Yogi Adityanath, the current chief minister of Uttar Pradesh wrote an article – ‘Atank ka gadh, Azamgarh (Terror hub, Azamgarh)’ – about how he survived an alleged murderous attack in the district in 2007.
In 2008, two students – Atif Ameen and Mohammed Sajid – were shot dead in encounter and another person, Zeeshan, was arrested by the police in the Batla House case in Delhi on charges of terror. All three were from this area.
The Batla House encounter was debated and heavily contested by human rights activists and lawyers. The authenticity of the incident is mired with complicated questions till date. In fact, in 2016, the police claimed that Mohammed Sajid did not die in the encounter but fled and later joined ISIS. This is also heavily debated, since the police could not provide any proof.

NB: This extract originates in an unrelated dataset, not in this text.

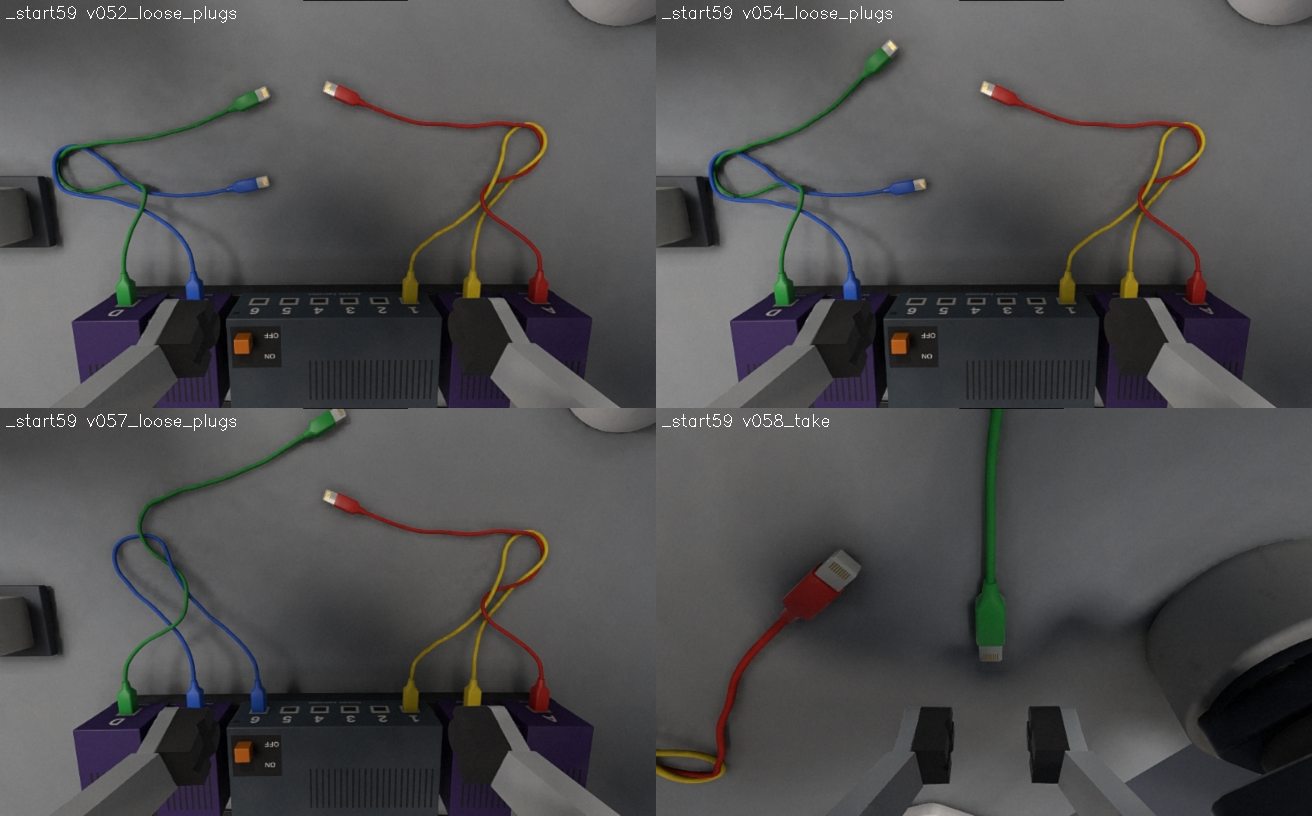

In line with global Islamophobia, heightened after the 9/11 attacks in the US, this was the time when the Indian police and state agencies were desperate to ‘root out Islamic terror.’ After the Batla House encounter, the Lucknow Bar Association took a call that none of its lawyer members will take up cases of terror accused.
According to a Supreme Court ruling, Article 21 of the constitution entitles prisoners to a fair and speedy trial as part of their fundamental right to life and liberty. However, a significant number of undertrials are from socio-economically deprived backgrounds and have no access to legal aid. This hampers their ability to defend themselves in court and they end up spending long stretches in jail.
This is when Rihai Manch was formed. It was headed by Mohd Shoaib, a senior advocate in Lucknow. He was brutally assaulted by fellow lawyers within court premises for defending several terror accused.
Rajeev Yadav, a young journalist who grew up in Azamgarh, and as a student leader raised issues of communalism and human rights in the Poorvanchal region, joined Shoaib. Yadav had earlier dipped his toes in activism as a member of the People’s Union of Civil Liberties. He is now the general secretary of the organisation.
Azamgarh was at the centre of global terror conspiracies. In 2008, two young men from Azamgarh were detained by the police. They allegedly hung them upside down and beat them up in order to find out their links with terror outfits in Kashmir. The police asked, “Tell us the names of all the Kashmiris you know!”
They replied, “Farooq Abdullah, Omar Abdullah.” The then chief minister of Jammu and Kashmir and his son. They were thrashed more for this answer.
Yadav points out the silliness of such operations that still continue, “If tomorrow, a person from rural UP, who has not seen the world at all, is asked to name someone from America, they will say Donald Trump and Barack Obama, because those are the only people they have heard of from America in the media.”
The two men were released a week later, following Rihai Manch’s intervention.
“Azamgarh was the scapegoat, and poor, uneducated young men from the city were repeatedly used as fodder by the police,” Yadav says.

Rajeev Yadav. Photo: Neha Dixit
Till date, Rihai Manch has managed to get at least 17 people absolved of such cases and released from jail through legal aid, advocacy, protests and media campaigns. This is a no small feat, since the National Crime Records Bureau prison data for 2015 suggests that over two-thirds of all jail inmates in India are undertrials. Over 55% of undertrials across the country are either Muslims, Dalits or tribals; their share among undertrials is clearly disproportionate to their population.